Racial separatism isn’t the only area in which Labour’s ideological stand has alienated Kiwi voters, a large critique of the Labour government the past three years has been their response to crime.

Former Police Minister Poto Williams (Photo: Robert Kitchin/Stuff)
Former Police Minister Poto Williams (Photo: Robert Kitchin/Stuff)

Their approach became clear early on when Ardern appointed Poto Williams as Police Minister, a person whose background is in community welfare and family violence, clearly going for a more rehabilitative approach to offending instead of the run-of-the-mill “tough on crime” strategy.

Such an approach would bode well with Labour’s base, and the wider liberal left, but it is a concept foreign to the average Kiwi voter – people who became tired of hearing about rampant “ram raids” hitting small businesses and increasing gang membership numbers.

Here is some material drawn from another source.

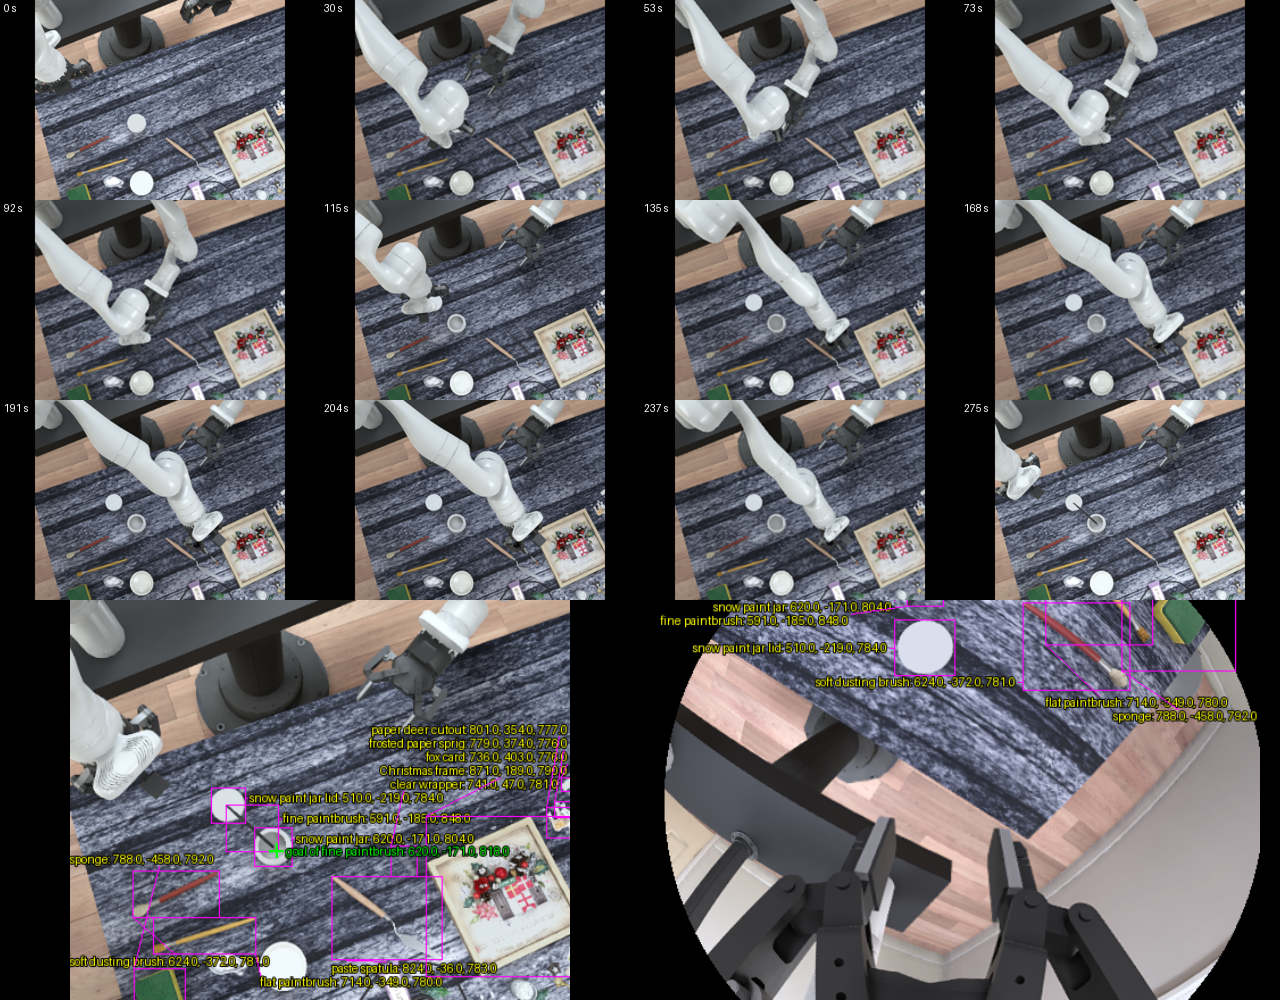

Angering the public more, the Labour government also refused to cut ties with organised gangs despite the crime-spree. Declining a proposal to cease all government contracts with gang-affiliated groups in September, while also inadvertently finding their own MPs attending gang meetings also.

 (A National Party campaign ad focussing on law and order)

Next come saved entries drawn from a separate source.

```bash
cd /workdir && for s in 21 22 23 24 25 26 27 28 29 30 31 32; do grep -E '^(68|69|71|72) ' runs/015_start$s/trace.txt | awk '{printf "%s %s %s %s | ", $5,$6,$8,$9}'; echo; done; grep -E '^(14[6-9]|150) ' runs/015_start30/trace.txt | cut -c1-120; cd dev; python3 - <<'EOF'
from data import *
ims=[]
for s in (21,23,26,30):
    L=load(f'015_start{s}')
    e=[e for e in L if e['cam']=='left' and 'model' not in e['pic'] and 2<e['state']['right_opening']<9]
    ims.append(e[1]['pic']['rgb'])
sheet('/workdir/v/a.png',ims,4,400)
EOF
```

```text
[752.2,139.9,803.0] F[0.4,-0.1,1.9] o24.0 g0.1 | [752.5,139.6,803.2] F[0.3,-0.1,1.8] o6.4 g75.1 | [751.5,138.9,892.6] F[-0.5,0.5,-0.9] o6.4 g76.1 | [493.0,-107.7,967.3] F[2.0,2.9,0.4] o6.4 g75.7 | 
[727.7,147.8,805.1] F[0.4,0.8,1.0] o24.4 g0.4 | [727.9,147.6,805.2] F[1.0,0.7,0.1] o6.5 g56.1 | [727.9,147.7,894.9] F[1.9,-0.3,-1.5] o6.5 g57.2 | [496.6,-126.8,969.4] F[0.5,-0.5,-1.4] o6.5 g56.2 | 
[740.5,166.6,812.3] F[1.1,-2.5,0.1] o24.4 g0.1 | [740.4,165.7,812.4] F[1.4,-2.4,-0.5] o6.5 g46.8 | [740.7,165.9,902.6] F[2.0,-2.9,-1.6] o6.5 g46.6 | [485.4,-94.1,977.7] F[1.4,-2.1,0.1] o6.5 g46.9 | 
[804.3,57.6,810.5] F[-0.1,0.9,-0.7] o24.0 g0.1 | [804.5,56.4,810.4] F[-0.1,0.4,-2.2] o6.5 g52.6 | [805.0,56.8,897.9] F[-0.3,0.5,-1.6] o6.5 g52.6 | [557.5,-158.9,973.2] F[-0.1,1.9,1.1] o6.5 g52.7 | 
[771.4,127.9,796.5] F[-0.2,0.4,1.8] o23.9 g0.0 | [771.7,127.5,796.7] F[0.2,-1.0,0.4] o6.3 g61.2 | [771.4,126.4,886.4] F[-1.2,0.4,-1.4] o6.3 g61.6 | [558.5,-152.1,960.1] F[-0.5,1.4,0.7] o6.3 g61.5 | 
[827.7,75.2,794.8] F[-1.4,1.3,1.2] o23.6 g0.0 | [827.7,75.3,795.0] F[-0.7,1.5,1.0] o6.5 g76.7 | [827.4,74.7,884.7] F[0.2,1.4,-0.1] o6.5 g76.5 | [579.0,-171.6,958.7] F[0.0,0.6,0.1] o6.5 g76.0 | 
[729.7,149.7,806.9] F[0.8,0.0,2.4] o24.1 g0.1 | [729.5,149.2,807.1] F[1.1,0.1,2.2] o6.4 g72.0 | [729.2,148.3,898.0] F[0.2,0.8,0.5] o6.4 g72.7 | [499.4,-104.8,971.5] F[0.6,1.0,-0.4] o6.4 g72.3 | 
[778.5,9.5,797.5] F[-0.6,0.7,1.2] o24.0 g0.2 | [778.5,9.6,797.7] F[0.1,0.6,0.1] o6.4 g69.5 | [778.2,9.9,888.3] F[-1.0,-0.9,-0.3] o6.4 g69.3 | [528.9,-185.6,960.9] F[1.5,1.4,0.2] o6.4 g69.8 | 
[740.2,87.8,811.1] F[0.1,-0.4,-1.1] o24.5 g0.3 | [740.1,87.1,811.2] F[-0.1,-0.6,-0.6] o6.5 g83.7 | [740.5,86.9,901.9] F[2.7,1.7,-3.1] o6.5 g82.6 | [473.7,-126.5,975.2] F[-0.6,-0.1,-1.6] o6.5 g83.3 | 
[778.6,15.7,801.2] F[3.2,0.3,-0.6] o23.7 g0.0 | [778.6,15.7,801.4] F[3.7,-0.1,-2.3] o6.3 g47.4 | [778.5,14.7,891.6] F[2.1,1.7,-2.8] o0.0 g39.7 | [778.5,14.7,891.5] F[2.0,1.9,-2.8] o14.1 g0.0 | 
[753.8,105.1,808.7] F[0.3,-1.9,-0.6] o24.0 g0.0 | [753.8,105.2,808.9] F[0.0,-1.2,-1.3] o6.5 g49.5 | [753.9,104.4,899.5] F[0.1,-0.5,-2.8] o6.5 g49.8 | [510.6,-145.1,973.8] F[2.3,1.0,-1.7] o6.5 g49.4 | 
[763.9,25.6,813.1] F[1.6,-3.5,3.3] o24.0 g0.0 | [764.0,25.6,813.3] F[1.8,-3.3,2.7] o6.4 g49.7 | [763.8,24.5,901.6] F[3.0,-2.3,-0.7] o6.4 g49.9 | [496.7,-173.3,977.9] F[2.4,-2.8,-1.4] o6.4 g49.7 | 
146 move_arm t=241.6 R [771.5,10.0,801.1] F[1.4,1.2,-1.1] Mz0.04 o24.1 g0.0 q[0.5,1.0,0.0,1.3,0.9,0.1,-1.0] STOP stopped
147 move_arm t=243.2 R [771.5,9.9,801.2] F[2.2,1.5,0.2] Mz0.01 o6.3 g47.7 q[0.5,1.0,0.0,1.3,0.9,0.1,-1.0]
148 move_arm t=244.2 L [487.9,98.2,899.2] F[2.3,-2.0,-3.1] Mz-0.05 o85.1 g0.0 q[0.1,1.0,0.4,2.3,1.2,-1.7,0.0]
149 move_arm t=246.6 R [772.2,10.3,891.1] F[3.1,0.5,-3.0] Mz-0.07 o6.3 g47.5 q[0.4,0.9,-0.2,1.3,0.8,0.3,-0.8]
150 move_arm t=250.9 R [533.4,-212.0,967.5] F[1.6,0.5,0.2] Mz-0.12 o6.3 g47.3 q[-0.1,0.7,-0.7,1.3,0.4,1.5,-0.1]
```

At the same time, the opposition campaigned heavily on tackling crime – promising to be “tough on crime” if elected into government. The National Party, for instance, pushed the message that Labour were “soft on crime” and promised to “restore law and order” – despite the last National government being responsible for the decline of police presence around New Zealand, particularly in the big cities.

Various political pundits may proffer alternative reasons to explain Labour’s fall from grace, but crime and co-governance became significant issues on their own to have costed the government the election. Competing explanations include the party’s decision to pivot back to the centre, under Chris Hipkins’ leadership, that demoralised their own base and put off progressive voters.

However, these progressive voters merely switched their votes to either the Greens or Te Pati Māori (TPM) – two smaller parties who would have formed a coalition with Labour anyway. Had the election been up to progressive voters to decide on, the left-bloc would still have enough votes to form a left-leaning coalition.

Instead, it was Labour’s stubbornness to abandon controversial reforms to cling on to their weakening voter base that eventually caused them to alienate middle-of-the-road voters who comprised a much larger section of society.

If the 2020 Election is remembered as the Covid Election, a referendum on the then leadership of Jacinda Ardern’s handling of the pandemic, then the 2023 Election is the Referendum on Co-Governance and Crime – because it is precisely because of those two policy planks that voters, in droves, abandoned Labour and voted for change.